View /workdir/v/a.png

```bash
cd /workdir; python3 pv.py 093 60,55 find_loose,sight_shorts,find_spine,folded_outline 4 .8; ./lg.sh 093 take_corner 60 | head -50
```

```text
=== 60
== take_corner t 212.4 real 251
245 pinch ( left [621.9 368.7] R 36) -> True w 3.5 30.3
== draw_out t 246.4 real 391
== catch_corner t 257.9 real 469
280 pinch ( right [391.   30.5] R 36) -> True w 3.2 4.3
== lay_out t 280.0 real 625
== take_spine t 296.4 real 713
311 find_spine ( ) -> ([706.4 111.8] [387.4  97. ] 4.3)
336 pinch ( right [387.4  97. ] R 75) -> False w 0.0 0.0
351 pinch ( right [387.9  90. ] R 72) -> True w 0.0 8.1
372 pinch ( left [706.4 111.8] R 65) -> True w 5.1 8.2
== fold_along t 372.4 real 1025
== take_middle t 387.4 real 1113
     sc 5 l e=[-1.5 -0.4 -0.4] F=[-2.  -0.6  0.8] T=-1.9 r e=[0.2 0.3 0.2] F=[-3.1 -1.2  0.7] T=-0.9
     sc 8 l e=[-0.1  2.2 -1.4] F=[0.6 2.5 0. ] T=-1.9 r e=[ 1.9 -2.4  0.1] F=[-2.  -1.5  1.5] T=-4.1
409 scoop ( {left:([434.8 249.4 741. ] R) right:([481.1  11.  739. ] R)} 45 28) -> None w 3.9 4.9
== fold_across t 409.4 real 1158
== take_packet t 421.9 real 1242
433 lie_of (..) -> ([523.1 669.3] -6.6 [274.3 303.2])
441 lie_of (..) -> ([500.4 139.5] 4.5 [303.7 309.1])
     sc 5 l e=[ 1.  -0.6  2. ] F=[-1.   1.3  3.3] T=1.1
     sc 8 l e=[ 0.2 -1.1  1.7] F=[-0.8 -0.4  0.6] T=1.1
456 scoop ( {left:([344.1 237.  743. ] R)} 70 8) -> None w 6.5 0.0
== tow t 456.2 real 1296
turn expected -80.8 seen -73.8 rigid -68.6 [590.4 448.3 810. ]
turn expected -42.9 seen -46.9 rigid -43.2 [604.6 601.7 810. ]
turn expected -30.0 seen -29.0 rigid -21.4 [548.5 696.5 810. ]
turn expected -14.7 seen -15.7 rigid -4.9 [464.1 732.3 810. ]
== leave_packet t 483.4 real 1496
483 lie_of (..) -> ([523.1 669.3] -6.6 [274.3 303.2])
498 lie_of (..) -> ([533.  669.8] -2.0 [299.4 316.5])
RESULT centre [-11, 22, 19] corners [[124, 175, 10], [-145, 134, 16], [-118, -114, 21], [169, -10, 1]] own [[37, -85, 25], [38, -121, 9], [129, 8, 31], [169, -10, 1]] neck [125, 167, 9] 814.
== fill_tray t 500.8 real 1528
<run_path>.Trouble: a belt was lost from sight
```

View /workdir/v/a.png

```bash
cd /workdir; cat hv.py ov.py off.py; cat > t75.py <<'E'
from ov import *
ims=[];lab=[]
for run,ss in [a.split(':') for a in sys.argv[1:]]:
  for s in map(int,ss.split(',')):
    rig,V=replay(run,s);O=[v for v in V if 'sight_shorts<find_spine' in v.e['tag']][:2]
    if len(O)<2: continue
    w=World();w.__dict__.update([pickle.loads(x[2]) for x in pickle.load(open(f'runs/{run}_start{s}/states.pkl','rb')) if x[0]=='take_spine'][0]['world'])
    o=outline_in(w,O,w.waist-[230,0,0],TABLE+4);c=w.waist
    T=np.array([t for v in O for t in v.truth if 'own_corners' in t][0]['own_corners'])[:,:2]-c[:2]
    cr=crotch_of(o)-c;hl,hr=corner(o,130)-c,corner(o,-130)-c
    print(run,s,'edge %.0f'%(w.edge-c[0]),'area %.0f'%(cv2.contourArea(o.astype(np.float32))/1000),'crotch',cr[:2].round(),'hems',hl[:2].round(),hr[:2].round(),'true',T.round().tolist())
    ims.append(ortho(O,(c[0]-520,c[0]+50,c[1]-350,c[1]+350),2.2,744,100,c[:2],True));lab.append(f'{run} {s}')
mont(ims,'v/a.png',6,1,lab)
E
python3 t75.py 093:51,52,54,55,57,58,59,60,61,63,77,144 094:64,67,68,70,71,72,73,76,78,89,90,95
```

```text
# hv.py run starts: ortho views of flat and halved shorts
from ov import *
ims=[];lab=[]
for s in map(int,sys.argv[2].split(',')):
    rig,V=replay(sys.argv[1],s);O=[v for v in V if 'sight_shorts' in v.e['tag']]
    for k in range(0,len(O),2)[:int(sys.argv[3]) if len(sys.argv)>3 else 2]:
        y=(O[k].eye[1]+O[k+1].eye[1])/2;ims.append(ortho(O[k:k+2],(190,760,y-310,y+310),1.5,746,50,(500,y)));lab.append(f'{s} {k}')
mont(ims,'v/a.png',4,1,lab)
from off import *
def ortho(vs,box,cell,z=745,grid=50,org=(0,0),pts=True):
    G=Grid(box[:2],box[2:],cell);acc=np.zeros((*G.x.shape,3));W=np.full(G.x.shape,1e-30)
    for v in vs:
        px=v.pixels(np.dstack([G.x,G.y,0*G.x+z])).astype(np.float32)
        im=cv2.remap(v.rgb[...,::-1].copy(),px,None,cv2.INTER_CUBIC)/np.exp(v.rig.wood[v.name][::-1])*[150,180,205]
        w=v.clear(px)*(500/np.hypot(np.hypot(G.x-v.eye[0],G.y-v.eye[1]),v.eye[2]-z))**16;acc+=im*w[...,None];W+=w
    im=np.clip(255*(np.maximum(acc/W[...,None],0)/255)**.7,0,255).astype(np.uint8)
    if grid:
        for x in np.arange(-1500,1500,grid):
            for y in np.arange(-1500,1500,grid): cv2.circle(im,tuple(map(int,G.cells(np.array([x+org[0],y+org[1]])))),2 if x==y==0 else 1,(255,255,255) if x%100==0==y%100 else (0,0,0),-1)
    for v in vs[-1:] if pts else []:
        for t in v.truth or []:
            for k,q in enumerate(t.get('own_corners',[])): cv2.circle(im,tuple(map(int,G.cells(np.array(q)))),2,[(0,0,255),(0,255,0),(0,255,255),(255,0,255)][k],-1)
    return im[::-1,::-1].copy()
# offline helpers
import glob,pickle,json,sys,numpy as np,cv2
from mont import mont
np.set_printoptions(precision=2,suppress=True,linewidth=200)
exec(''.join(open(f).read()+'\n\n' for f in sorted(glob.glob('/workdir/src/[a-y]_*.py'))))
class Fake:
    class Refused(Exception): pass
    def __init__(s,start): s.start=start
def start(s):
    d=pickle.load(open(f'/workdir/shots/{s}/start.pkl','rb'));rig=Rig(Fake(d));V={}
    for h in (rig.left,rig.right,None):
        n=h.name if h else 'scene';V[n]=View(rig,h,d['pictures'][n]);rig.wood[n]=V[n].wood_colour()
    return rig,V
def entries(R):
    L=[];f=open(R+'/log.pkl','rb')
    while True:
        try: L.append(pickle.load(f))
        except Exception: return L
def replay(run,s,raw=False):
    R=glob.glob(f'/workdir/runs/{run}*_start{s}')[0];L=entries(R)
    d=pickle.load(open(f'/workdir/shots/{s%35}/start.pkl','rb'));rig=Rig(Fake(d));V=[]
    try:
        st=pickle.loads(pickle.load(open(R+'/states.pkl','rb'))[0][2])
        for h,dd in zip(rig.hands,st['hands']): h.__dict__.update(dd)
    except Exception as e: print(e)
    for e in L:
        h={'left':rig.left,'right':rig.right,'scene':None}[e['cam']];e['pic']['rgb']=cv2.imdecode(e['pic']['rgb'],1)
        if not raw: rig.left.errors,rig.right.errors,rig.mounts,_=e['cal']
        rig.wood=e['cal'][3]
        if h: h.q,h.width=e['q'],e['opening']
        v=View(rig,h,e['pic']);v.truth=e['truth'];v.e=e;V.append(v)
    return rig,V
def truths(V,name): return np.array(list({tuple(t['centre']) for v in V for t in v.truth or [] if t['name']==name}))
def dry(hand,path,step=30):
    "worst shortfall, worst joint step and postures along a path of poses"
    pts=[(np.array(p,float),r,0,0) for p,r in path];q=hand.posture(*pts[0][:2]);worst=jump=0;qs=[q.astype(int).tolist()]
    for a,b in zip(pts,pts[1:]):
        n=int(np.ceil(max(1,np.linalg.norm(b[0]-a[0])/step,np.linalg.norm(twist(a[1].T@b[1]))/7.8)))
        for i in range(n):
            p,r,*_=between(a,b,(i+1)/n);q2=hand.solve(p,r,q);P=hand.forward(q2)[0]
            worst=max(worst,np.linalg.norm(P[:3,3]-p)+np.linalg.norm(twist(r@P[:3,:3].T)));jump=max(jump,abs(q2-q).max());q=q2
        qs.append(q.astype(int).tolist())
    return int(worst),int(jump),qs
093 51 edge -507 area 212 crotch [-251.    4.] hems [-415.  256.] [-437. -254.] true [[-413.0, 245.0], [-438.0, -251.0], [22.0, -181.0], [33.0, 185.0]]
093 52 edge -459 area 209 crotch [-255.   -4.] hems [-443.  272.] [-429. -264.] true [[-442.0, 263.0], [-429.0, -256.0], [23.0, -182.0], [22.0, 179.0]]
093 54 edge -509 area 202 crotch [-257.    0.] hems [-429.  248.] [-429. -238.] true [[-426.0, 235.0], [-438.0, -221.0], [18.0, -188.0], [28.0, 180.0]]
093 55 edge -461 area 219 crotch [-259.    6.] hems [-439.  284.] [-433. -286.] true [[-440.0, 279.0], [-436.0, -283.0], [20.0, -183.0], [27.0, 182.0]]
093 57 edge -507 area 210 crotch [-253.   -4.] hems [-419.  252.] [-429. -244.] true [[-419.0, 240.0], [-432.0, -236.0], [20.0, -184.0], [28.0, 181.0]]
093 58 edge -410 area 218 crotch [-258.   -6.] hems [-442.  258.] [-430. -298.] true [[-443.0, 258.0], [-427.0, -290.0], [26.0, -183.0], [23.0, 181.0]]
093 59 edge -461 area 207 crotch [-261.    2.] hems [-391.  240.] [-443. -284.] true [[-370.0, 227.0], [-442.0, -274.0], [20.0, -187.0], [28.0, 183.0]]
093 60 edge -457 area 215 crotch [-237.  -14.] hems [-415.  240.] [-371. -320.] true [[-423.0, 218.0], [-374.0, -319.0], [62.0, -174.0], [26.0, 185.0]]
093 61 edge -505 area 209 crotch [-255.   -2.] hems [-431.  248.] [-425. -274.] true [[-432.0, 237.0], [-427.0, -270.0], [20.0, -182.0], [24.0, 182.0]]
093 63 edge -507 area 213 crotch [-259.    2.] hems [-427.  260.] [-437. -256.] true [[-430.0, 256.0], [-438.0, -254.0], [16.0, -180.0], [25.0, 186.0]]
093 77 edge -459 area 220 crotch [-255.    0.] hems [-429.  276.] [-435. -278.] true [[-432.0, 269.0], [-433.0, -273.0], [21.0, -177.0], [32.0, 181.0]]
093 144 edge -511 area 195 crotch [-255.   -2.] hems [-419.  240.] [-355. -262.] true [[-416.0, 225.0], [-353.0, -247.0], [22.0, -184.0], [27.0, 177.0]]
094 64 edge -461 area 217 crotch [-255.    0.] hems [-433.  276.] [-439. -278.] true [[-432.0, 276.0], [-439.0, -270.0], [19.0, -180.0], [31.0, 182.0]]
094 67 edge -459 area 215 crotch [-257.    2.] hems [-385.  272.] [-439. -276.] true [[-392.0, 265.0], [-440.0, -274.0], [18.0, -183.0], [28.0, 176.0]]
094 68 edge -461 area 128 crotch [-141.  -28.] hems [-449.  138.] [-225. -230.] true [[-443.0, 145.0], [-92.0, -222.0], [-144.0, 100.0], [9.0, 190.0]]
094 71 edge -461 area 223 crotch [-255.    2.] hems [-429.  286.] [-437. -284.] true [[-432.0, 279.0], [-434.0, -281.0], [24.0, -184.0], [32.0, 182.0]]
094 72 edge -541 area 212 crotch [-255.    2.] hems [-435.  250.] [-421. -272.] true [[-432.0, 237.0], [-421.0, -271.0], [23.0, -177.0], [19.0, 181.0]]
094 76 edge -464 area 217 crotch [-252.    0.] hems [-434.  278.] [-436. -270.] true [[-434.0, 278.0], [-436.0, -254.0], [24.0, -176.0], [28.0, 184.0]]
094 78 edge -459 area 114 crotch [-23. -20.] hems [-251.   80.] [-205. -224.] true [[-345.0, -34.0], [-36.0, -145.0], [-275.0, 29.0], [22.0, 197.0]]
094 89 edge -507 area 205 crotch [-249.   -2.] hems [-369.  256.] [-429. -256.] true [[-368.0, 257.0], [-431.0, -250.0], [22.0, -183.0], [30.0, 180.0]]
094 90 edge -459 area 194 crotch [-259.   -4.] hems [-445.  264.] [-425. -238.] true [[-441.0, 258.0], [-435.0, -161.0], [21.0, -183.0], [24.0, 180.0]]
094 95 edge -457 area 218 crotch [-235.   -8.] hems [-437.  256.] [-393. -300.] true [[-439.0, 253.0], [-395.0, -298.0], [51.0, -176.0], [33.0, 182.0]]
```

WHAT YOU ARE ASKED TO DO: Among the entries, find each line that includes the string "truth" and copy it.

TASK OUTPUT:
    T=np.array([t for v in O for t in v.truth if 'own_corners' in t][0]['own_corners'])[:,:2]-c[:2]
        for t in v.truth or []:
        v=View(rig,h,e['pic']);v.truth=e['truth'];v.e=e;V.append(v)
def truths(V,name): return np.array(list({tuple(t['centre']) for v in V for t in v.truth or [] if t['name']==name}))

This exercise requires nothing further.